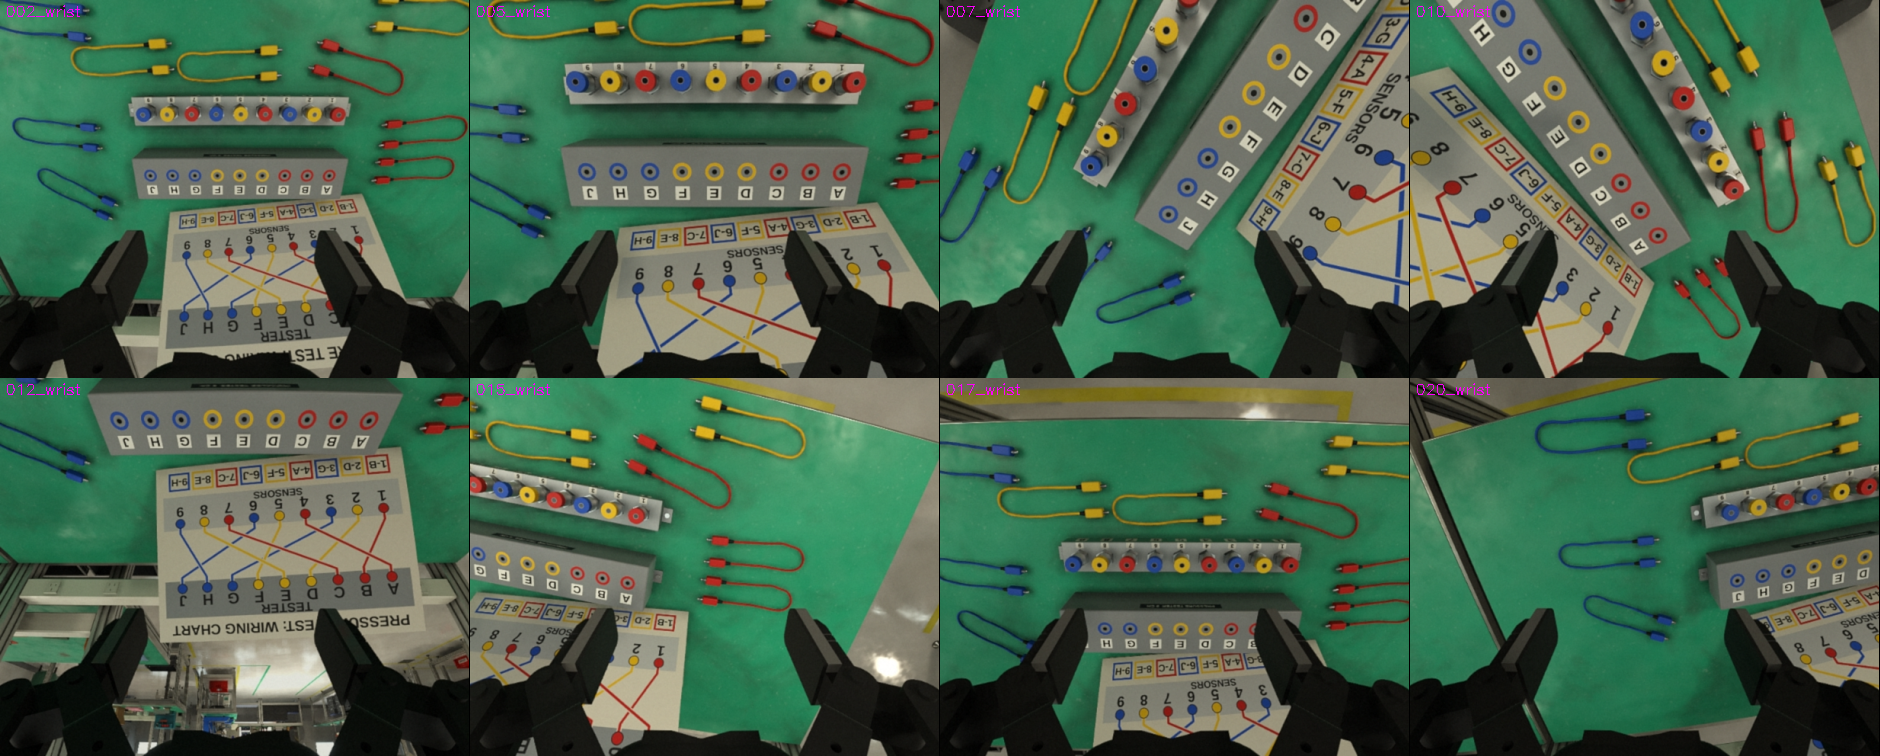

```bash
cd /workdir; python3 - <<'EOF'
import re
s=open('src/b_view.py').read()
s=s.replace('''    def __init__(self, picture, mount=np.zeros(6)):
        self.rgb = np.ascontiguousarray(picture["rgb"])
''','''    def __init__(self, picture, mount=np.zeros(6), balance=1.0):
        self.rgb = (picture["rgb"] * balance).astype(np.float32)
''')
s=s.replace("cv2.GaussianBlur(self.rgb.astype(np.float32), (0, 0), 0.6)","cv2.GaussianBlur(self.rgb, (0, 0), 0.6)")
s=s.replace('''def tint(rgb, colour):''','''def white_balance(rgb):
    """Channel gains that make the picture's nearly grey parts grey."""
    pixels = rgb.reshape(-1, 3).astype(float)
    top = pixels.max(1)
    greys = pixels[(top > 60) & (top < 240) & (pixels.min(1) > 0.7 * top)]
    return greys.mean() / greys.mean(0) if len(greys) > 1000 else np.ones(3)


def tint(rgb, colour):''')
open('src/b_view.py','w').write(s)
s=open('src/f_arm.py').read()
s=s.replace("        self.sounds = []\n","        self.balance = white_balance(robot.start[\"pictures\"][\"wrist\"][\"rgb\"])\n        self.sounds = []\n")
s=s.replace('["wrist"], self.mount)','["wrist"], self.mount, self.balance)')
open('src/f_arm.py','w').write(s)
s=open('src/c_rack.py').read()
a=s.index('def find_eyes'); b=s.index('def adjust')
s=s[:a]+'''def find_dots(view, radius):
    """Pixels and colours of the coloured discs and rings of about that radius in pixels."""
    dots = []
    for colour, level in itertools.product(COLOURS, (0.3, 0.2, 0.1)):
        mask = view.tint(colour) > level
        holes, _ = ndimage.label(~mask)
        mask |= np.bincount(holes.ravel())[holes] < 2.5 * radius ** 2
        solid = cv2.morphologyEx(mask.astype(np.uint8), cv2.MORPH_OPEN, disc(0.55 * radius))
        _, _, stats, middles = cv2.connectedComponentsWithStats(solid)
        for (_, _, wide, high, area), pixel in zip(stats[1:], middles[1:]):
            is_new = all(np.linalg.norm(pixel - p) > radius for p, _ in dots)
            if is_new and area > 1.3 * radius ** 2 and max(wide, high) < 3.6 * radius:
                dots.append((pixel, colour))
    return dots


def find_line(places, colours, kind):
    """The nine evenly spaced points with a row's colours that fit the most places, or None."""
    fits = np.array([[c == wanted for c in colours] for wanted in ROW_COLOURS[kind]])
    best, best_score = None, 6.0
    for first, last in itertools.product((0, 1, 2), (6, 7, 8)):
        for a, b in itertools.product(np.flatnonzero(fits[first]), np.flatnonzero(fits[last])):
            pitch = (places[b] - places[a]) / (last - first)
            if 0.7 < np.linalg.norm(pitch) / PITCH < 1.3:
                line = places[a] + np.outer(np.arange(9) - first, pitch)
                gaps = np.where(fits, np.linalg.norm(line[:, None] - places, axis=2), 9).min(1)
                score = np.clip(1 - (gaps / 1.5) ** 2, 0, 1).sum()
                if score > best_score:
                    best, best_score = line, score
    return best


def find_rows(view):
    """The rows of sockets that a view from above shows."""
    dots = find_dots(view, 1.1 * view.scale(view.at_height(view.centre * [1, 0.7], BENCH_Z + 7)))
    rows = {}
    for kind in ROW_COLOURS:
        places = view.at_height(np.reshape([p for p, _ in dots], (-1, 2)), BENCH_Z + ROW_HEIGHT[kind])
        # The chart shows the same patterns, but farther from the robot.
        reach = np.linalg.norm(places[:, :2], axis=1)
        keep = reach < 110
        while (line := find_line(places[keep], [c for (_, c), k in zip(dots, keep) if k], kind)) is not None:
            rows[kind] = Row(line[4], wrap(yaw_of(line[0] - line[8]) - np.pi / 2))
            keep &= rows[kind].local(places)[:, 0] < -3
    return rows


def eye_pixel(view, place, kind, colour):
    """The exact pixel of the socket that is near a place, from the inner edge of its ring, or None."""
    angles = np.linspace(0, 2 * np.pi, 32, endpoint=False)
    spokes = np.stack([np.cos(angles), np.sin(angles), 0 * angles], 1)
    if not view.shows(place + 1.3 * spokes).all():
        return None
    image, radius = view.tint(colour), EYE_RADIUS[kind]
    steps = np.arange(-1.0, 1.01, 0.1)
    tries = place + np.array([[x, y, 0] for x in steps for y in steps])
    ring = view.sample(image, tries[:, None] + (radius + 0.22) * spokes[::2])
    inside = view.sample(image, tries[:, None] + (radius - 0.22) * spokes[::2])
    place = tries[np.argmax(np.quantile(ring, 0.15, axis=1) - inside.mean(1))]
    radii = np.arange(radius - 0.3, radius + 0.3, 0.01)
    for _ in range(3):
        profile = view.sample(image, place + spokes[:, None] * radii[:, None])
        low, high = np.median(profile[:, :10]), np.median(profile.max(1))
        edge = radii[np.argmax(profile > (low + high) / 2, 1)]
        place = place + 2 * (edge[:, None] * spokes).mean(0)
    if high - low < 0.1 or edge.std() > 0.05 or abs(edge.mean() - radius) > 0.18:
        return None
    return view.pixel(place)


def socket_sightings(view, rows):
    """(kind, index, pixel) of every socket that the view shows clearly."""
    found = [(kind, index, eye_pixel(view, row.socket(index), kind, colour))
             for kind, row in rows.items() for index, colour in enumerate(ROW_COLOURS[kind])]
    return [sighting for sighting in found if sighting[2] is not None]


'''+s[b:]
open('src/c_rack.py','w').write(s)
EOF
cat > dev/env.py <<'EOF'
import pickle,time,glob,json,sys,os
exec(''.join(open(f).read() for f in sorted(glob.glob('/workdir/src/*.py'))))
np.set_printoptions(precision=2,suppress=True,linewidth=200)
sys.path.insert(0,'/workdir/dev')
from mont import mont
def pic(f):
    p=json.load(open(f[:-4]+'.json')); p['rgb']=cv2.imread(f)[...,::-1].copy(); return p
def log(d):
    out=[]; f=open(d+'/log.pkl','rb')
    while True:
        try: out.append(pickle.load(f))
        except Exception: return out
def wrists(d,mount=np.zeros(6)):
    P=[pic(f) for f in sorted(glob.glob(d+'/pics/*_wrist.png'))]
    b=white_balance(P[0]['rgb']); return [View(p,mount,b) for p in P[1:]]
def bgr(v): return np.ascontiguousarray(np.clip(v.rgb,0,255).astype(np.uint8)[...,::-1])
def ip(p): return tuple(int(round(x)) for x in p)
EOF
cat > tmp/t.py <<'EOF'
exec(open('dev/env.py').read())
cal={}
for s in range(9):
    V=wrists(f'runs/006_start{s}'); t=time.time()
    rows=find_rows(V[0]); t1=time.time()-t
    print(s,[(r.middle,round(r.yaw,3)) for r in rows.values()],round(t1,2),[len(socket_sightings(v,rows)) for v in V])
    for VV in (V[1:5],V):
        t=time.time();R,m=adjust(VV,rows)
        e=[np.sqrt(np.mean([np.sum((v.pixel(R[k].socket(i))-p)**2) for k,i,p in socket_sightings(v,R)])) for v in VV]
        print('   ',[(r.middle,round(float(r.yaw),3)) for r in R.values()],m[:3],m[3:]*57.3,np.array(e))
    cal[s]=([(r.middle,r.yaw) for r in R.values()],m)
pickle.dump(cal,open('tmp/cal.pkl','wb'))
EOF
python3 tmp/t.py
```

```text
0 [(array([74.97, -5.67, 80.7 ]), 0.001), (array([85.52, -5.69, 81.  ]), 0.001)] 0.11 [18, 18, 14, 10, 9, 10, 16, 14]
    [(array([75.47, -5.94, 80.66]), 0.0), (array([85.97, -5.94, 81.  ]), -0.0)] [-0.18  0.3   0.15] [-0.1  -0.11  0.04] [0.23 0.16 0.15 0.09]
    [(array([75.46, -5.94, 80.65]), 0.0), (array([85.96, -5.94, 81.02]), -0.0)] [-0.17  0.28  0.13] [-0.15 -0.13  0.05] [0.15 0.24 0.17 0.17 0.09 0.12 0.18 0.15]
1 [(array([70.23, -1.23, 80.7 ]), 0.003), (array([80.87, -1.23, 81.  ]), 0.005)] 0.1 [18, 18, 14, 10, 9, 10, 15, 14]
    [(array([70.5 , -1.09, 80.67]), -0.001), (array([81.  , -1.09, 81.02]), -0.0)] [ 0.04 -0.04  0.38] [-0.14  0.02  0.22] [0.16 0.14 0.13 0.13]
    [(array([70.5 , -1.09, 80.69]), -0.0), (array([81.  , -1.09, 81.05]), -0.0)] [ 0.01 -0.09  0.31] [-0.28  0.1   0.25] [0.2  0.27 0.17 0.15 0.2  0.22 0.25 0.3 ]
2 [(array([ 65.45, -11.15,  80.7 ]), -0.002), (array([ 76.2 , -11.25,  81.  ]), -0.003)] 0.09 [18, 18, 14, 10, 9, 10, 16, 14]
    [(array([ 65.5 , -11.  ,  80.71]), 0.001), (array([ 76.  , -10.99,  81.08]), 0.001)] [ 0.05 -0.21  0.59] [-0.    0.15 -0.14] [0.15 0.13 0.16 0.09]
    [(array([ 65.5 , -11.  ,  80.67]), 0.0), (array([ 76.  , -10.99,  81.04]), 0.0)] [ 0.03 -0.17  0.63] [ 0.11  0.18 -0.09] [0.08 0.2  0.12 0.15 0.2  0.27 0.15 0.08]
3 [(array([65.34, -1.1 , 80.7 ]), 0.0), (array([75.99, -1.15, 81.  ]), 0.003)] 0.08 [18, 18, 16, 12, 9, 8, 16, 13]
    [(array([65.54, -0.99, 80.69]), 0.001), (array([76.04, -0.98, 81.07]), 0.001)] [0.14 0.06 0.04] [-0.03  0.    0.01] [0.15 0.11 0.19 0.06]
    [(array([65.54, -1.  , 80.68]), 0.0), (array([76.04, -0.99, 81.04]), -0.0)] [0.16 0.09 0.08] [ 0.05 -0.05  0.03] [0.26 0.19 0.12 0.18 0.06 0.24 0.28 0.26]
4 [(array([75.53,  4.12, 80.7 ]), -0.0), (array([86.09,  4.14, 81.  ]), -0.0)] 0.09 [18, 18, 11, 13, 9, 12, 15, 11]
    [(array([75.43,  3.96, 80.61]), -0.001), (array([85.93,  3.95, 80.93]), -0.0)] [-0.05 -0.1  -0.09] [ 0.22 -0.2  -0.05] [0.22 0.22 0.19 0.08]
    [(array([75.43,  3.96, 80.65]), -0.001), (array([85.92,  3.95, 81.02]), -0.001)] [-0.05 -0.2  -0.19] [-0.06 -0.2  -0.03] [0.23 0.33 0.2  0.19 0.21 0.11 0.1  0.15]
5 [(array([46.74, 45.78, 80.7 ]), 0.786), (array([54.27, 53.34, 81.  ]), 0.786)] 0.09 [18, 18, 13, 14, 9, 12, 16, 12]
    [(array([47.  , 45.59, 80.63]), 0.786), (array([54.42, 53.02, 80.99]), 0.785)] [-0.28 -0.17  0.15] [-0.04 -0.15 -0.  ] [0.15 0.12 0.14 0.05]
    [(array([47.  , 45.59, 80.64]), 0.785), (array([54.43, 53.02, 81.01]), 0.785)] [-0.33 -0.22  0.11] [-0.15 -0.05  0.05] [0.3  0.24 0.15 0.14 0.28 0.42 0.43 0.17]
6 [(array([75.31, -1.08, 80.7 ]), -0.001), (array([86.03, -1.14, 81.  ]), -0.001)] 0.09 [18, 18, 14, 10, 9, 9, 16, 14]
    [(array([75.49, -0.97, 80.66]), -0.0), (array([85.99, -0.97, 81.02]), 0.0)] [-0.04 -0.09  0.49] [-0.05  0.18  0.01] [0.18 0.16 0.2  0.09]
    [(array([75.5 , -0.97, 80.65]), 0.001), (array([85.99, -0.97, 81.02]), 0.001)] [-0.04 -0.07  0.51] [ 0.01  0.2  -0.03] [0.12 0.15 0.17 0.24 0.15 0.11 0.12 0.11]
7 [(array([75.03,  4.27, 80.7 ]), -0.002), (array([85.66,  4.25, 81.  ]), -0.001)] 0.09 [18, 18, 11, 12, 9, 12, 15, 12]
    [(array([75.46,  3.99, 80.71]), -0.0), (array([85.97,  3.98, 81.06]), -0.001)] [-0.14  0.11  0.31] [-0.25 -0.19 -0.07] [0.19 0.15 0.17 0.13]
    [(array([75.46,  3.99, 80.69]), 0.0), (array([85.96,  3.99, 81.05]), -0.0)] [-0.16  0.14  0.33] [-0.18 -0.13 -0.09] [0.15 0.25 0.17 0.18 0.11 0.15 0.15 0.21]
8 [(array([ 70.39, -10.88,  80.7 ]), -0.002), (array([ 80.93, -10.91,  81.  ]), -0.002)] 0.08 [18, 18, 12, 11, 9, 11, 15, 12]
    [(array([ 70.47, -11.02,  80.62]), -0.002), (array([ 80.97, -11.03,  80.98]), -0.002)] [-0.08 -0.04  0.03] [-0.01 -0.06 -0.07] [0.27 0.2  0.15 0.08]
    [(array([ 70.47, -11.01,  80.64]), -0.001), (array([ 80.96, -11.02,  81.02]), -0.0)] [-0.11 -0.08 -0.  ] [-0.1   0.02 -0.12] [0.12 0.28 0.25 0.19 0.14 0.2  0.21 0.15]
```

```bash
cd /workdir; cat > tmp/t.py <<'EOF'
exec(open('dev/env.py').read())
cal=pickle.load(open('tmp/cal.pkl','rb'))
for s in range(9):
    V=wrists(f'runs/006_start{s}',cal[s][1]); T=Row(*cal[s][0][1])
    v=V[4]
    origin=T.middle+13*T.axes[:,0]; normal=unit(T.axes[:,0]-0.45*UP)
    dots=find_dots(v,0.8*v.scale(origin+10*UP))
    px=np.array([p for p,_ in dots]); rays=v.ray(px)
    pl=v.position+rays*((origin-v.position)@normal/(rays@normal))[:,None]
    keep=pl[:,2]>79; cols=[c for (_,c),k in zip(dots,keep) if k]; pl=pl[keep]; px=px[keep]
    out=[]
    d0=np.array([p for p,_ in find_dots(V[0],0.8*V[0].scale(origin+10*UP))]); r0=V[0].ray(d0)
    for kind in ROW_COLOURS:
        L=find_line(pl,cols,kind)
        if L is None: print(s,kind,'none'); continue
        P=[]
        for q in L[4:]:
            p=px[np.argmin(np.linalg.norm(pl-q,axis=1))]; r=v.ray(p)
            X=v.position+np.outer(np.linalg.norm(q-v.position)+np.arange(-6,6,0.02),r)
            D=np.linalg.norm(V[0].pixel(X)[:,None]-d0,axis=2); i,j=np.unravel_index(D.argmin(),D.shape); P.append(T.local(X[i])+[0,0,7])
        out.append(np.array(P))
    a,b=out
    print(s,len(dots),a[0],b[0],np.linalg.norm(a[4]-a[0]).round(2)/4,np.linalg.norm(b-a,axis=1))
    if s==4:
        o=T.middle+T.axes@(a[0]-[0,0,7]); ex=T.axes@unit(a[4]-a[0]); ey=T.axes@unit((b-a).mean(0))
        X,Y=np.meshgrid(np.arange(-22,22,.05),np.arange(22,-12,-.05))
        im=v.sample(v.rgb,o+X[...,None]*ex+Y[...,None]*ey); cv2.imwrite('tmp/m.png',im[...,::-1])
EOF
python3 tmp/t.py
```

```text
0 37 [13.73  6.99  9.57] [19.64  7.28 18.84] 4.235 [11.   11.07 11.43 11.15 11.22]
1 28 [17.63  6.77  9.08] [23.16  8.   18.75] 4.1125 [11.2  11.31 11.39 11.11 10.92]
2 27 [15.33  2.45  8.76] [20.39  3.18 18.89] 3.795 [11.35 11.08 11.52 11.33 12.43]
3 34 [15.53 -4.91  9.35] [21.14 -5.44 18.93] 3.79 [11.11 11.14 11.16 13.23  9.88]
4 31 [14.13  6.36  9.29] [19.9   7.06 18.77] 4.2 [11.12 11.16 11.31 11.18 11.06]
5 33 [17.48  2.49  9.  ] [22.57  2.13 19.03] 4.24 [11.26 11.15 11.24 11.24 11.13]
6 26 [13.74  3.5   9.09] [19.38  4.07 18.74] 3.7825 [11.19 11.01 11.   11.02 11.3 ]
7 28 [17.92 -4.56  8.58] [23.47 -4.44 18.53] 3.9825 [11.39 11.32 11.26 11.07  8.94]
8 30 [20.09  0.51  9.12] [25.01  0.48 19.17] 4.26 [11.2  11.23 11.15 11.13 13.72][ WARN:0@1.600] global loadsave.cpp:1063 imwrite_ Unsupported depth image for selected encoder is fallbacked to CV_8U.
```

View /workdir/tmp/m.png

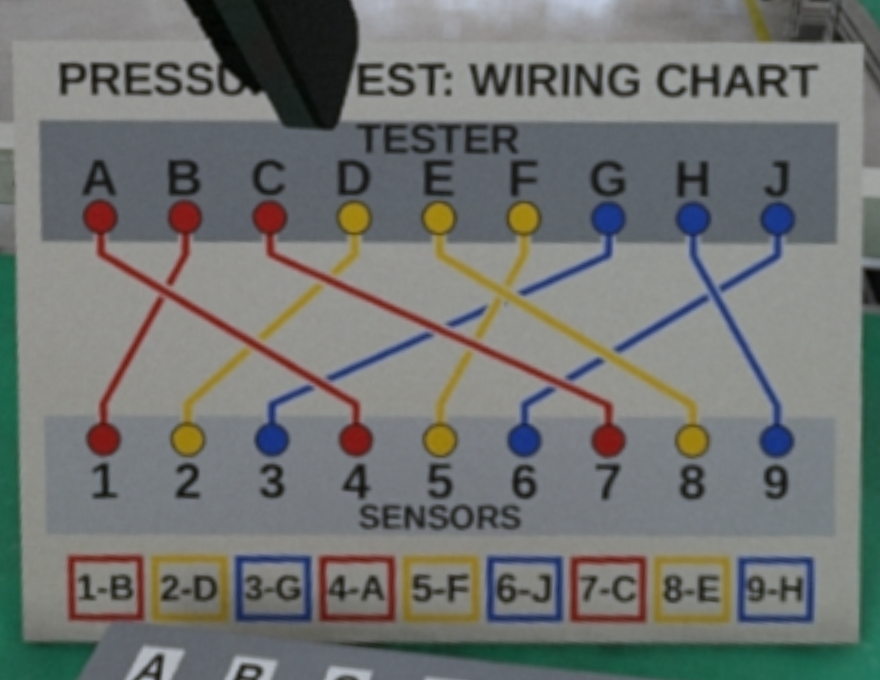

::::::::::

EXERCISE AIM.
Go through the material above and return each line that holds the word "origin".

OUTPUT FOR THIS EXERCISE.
    origin=T.middle+13*T.axes[:,0]; normal=unit(T.axes[:,0]-0.45*UP)
    dots=find_dots(v,0.8*v.scale(origin+10*UP))
    pl=v.position+rays*((origin-v.position)@normal/(rays@normal))[:,None]
    d0=np.array([p for p,_ in find_dots(V[0],0.8*V[0].scale(origin+10*UP))]); r0=V[0].ray(d0)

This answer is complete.